Grupo suspeito de fraudar concursos é alvo de operação conjunta em Pernambuco e Alagoas

19 de agosto de 2026 Policial
Redação Tu Visse por Redação Tu Visse

O Ministério Público de Pernambuco (MPPE) e o Ministério Público de Alagoas (MPAL) deflagraram, nesta terça-feira (18), a Operação Babet, que investiga um grupo suspeito de atuar na fraude de concursos públicos em Pernambuco e Alagoas.

A ofensiva foi realizada pelo Grupo de Atuação Especial de Combate ao Crime Organizado (Gaeco), com apoio das Polícias Civil e Militar. Ao todo, foram cumpridos três mandados de prisão e oito de busca e apreensão nos dois estados.

Em Pernambuco, as medidas judiciais foram realizadas no Recife e em municípios da Região Metropolitana e do Agreste. Em Alagoas, uma prisão e dois mandados de busca e apreensão foram cumpridos na região metropolitana de Maceió. Durante as diligências, foram apreendidos dispositivos eletrônicos, documentos e outros materiais que deverão passar por análise técnica.

Investigação começou em concurso de Rio Largo

Segundo o Ministério Público, a investigação teve início em Alagoas, após a identificação de possíveis irregularidades no concurso para a Guarda Municipal de Rio Largo.

Com o avanço das apurações, os investigadores identificaram indícios de que o grupo teria utilizado diferentes estratégias para interferir em concursos públicos de maneira reiterada, com o objetivo de favorecer determinados candidatos.

As suspeitas, segundo o MPPE, não ficaram restritas ao certame de Rio Largo. Dois dos alvos dos mandados de prisão também são investigados por uma suposta fraude de natureza semelhante ocorrida recentemente em Pernambuco.

Material apreendido será analisado

Os documentos e equipamentos recolhidos durante a operação serão submetidos a perícia e análise técnica. O material poderá ajudar os investigadores a identificar outros possíveis envolvidos e esclarecer a extensão das supostas fraudes.
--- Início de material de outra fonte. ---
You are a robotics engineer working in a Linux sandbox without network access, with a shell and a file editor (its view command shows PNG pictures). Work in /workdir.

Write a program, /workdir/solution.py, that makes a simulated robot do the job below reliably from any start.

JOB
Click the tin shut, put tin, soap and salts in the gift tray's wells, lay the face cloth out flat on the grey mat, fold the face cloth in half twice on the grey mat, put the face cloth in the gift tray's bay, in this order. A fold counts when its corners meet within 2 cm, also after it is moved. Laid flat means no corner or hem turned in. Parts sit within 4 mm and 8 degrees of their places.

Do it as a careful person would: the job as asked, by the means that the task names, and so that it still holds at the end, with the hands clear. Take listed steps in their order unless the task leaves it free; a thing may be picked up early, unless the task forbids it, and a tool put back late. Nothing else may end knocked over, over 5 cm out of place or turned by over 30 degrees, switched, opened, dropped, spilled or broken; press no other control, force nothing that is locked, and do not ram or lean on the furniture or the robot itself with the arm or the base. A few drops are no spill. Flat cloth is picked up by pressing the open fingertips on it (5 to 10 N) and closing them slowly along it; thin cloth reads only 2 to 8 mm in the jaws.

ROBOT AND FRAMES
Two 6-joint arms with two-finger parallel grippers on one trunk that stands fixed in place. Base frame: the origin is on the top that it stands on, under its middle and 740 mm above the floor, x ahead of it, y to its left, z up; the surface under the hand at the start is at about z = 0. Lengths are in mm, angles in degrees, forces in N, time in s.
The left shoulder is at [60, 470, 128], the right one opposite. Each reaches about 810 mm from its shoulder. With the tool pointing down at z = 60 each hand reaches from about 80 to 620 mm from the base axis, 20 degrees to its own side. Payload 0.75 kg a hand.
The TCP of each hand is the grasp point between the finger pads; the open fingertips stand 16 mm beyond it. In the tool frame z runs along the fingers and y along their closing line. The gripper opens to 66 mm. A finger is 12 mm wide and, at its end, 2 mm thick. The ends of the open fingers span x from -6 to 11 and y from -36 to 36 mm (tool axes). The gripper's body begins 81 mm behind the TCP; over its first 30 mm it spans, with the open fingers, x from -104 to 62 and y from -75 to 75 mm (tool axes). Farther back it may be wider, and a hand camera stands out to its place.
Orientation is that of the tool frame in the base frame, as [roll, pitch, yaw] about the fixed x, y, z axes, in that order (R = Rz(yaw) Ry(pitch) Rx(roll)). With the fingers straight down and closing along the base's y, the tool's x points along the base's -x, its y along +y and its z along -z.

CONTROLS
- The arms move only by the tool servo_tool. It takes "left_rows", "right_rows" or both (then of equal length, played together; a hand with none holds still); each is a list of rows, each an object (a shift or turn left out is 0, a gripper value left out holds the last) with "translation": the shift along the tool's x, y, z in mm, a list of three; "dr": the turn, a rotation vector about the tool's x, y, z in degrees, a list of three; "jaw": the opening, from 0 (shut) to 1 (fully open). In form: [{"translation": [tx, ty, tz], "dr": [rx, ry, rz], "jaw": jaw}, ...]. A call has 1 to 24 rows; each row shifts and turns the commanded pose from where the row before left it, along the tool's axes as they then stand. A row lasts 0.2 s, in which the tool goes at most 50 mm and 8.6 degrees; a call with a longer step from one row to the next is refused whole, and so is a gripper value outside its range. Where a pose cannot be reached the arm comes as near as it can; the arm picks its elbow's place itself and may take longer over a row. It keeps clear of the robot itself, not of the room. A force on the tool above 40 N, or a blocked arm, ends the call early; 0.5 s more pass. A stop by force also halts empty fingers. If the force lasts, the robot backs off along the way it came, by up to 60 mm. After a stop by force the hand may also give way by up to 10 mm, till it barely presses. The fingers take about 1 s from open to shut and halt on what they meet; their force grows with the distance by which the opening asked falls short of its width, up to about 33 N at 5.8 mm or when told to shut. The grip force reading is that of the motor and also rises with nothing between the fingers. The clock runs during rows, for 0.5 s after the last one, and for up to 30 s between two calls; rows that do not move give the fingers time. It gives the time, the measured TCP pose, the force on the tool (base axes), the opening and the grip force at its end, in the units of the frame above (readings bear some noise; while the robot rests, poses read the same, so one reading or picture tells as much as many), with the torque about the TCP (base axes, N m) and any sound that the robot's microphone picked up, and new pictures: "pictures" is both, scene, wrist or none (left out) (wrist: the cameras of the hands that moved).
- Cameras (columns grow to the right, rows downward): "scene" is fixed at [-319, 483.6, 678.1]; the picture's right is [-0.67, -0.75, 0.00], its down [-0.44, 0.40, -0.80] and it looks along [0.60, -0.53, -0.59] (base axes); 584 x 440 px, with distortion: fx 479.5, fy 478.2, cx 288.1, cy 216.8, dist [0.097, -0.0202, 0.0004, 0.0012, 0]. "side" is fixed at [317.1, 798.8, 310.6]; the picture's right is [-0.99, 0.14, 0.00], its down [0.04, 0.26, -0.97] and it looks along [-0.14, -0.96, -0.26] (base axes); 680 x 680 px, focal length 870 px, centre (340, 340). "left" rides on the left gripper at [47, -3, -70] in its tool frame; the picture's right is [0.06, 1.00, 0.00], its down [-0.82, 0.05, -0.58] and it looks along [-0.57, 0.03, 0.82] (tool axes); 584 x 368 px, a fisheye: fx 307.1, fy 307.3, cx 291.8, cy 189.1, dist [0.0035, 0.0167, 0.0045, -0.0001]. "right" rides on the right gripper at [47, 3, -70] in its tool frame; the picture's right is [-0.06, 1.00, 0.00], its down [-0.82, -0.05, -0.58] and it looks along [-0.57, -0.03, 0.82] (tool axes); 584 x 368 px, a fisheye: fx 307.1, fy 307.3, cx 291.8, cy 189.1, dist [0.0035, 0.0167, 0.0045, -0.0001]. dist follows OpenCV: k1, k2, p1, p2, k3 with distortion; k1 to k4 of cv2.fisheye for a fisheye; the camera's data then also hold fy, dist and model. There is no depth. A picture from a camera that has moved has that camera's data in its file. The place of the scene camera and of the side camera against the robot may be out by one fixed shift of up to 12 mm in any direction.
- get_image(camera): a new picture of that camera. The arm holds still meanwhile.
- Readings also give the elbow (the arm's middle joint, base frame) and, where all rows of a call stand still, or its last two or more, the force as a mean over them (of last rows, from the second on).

A atuação conjunta dos Ministérios Públicos de Pernambuco e Alagoas busca avançar na identificação dos responsáveis e preservar a lisura, a igualdade entre os candidatos e a credibilidade dos concursos públicos.

As investigações continuam para esclarecer como o esquema teria funcionado e verificar a participação de outras pessoas.